La vie abondante, hygiénique, entrecoupée de travaux et de plaisirs physiques et intellectuels, sans inquiétude du lendemain et sans préoccupation d'aucune sorte que mènent les Solariens, les rend robustes et sains. Le seul mal qui les frappe souvent est l'épilepsie ; il est vrai que c'est «la maladie des hommes supérieurs, d'Hercule, de Scott, de Socrate, de Callimaque et de Mahomet» : ils la guérissent par des prières et des exercices gymnastiques appropriés. Leur thérapeutique est aussi originale que simple : elle prescrit surtout les bains de lait et de vin, le séjour à la campagne, l'exercice modéré et gradué, la musique et la danse. Avant les Solariennes, les femmes de Lacédémone baignaient leurs nouveau-nés dans du vin pour les rendre robustes, et Démocrate, à ce que l'on rapporte, guérissait les coliques néphrétiques et la sciatique avec des airs de flûte.
Note
19
La
couleur des vêtements avait une importance pour Campanella ;
elle était un symbole Il dit dans une pièce de vers :
«Un vêtement de deuil convient à notre siècle...

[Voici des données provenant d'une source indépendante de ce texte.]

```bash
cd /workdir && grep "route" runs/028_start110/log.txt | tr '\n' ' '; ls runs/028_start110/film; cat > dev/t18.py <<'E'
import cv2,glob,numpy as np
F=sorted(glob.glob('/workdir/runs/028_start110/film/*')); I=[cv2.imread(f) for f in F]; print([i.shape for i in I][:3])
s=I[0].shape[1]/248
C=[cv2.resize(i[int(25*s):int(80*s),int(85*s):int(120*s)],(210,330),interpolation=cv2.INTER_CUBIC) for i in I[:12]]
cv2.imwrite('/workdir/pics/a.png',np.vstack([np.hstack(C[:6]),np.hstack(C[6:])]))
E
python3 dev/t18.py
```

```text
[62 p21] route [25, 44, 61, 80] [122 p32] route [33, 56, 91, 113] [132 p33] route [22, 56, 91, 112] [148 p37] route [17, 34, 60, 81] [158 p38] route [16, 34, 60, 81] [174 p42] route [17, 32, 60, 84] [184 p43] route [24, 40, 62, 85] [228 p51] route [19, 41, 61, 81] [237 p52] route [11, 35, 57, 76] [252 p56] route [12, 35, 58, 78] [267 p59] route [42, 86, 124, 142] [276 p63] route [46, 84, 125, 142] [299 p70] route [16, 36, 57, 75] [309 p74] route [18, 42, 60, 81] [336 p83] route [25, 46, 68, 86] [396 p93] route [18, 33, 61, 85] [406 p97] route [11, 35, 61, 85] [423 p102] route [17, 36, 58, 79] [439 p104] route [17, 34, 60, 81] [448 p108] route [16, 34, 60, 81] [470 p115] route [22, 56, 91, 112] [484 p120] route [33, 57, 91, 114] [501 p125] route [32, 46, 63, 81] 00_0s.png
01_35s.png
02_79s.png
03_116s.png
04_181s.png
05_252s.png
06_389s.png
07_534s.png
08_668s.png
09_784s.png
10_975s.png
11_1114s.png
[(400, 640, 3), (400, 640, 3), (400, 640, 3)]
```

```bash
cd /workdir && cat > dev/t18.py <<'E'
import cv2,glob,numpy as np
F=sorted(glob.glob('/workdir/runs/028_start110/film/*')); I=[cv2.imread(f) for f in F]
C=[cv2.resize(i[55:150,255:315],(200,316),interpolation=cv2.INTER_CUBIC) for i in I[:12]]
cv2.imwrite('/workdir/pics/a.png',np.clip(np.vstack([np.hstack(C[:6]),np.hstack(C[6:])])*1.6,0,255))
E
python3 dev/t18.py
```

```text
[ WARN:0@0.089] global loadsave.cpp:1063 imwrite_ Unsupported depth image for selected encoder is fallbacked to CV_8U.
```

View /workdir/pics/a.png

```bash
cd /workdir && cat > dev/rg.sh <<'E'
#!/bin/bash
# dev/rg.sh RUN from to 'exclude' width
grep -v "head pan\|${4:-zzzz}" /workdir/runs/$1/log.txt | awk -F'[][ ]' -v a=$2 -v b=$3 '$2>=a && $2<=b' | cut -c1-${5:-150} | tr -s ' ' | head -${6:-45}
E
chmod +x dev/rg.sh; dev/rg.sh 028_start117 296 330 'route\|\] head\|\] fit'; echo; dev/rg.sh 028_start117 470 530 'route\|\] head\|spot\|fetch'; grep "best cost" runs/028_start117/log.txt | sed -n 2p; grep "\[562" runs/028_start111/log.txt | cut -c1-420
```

Ce siècle a honte des couleurs riantes, car il pleure sur sa
fin, sur la tyrannie qui a rempli son cours ; sur les fers, les
lacets, les plombs, les embûches des héros sanguinaires
et sur les âmes affligées des Justes.
«...
Cette couleur est encore l'emblème
d'une folie extrême qui
nous rend aveugles, ténébreux
et méchants
"...
J'entrevois
un temps où l'on reviendra aux blanches tuniques, lorsque la
volonté suprême nous aura tiré de cette fange.»